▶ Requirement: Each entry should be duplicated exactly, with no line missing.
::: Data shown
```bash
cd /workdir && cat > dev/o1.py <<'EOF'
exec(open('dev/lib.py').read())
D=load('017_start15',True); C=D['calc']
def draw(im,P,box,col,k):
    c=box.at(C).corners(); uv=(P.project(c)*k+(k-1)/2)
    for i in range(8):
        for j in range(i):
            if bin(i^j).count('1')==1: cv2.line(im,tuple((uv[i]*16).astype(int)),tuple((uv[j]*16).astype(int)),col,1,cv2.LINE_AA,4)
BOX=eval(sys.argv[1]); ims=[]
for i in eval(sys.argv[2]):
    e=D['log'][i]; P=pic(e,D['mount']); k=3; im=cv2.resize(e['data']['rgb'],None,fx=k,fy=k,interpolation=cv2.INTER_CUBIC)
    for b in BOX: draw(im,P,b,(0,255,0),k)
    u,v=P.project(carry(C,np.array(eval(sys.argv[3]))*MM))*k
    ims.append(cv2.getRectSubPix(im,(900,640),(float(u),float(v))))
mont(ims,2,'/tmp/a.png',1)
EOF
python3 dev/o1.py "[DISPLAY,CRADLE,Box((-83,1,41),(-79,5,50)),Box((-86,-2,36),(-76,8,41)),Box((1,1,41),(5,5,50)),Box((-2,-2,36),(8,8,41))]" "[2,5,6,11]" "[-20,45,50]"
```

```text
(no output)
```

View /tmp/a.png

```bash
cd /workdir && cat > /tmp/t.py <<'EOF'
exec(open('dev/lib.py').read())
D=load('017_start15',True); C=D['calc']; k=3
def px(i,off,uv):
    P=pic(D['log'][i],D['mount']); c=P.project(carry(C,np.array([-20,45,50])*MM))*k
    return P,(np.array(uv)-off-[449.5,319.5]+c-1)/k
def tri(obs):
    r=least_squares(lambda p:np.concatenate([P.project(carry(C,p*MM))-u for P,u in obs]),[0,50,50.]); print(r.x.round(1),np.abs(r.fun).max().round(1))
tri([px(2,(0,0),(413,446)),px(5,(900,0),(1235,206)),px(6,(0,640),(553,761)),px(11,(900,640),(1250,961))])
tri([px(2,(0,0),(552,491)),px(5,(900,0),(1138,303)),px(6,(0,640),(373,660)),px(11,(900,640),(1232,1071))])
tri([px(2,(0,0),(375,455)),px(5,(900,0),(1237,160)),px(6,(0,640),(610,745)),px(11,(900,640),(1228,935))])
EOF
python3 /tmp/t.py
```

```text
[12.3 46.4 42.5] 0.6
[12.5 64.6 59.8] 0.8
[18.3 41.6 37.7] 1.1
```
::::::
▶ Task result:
```bash
cd /workdir && cat > dev/o1.py <<'EOF'
exec(open('dev/lib.py').read())
D=load('017_start15',True); C=D['calc']
def draw(im,P,box,col,k):
    c=box.at(C).corners(); uv=(P.project(c)*k+(k-1)/2)
    for i in range(8):
        for j in range(i):
            if bin(i^j).count('1')==1: cv2.line(im,tuple((uv[i]*16).astype(int)),tuple((uv[j]*16).astype(int)),col,1,cv2.LINE_AA,4)
BOX=eval(sys.argv[1]); ims=[]
for i in eval(sys.argv[2]):
    e=D['log'][i]; P=pic(e,D['mount']); k=3; im=cv2.resize(e['data']['rgb'],None,fx=k,fy=k,interpolation=cv2.INTER_CUBIC)
    for b in BOX: draw(im,P,b,(0,255,0),k)
    u,v=P.project(carry(C,np.array(eval(sys.argv[3]))*MM))*k
    ims.append(cv2.getRectSubPix(im,(900,640),(float(u),float(v))))
mont(ims,2,'/tmp/a.png',1)
EOF
python3 dev/o1.py "[DISPLAY,CRADLE,Box((-83,1,41),(-79,5,50)),Box((-86,-2,36),(-76,8,41)),Box((1,1,41),(5,5,50)),Box((-2,-2,36),(8,8,41))]" "[2,5,6,11]" "[-20,45,50]"
```

```text
(no output)
```

View /tmp/a.png

```bash
cd /workdir && cat > /tmp/t.py <<'EOF'
exec(open('dev/lib.py').read())
D=load('017_start15',True); C=D['calc']; k=3
def px(i,off,uv):
    P=pic(D['log'][i],D['mount']); c=P.project(carry(C,np.array([-20,45,50])*MM))*k
    return P,(np.array(uv)-off-[449.5,319.5]+c-1)/k
def tri(obs):
    r=least_squares(lambda p:np.concatenate([P.project(carry(C,p*MM))-u for P,u in obs]),[0,50,50.]); print(r.x.round(1),np.abs(r.fun).max().round(1))
tri([px(2,(0,0),(413,446)),px(5,(900,0),(1235,206)),px(6,(0,640),(553,761)),px(11,(900,640),(1250,961))])
tri([px(2,(0,0),(552,491)),px(5,(900,0),(1138,303)),px(6,(0,640),(373,660)),px(11,(900,640),(1232,1071))])
tri([px(2,(0,0),(375,455)),px(5,(900,0),(1237,160)),px(6,(0,640),(610,745)),px(11,(900,640),(1228,935))])
EOF
python3 /tmp/t.py
```

```text
[12.3 46.4 42.5] 0.6
[12.5 64.6 59.8] 0.8
[18.3 41.6 37.7] 1.1
```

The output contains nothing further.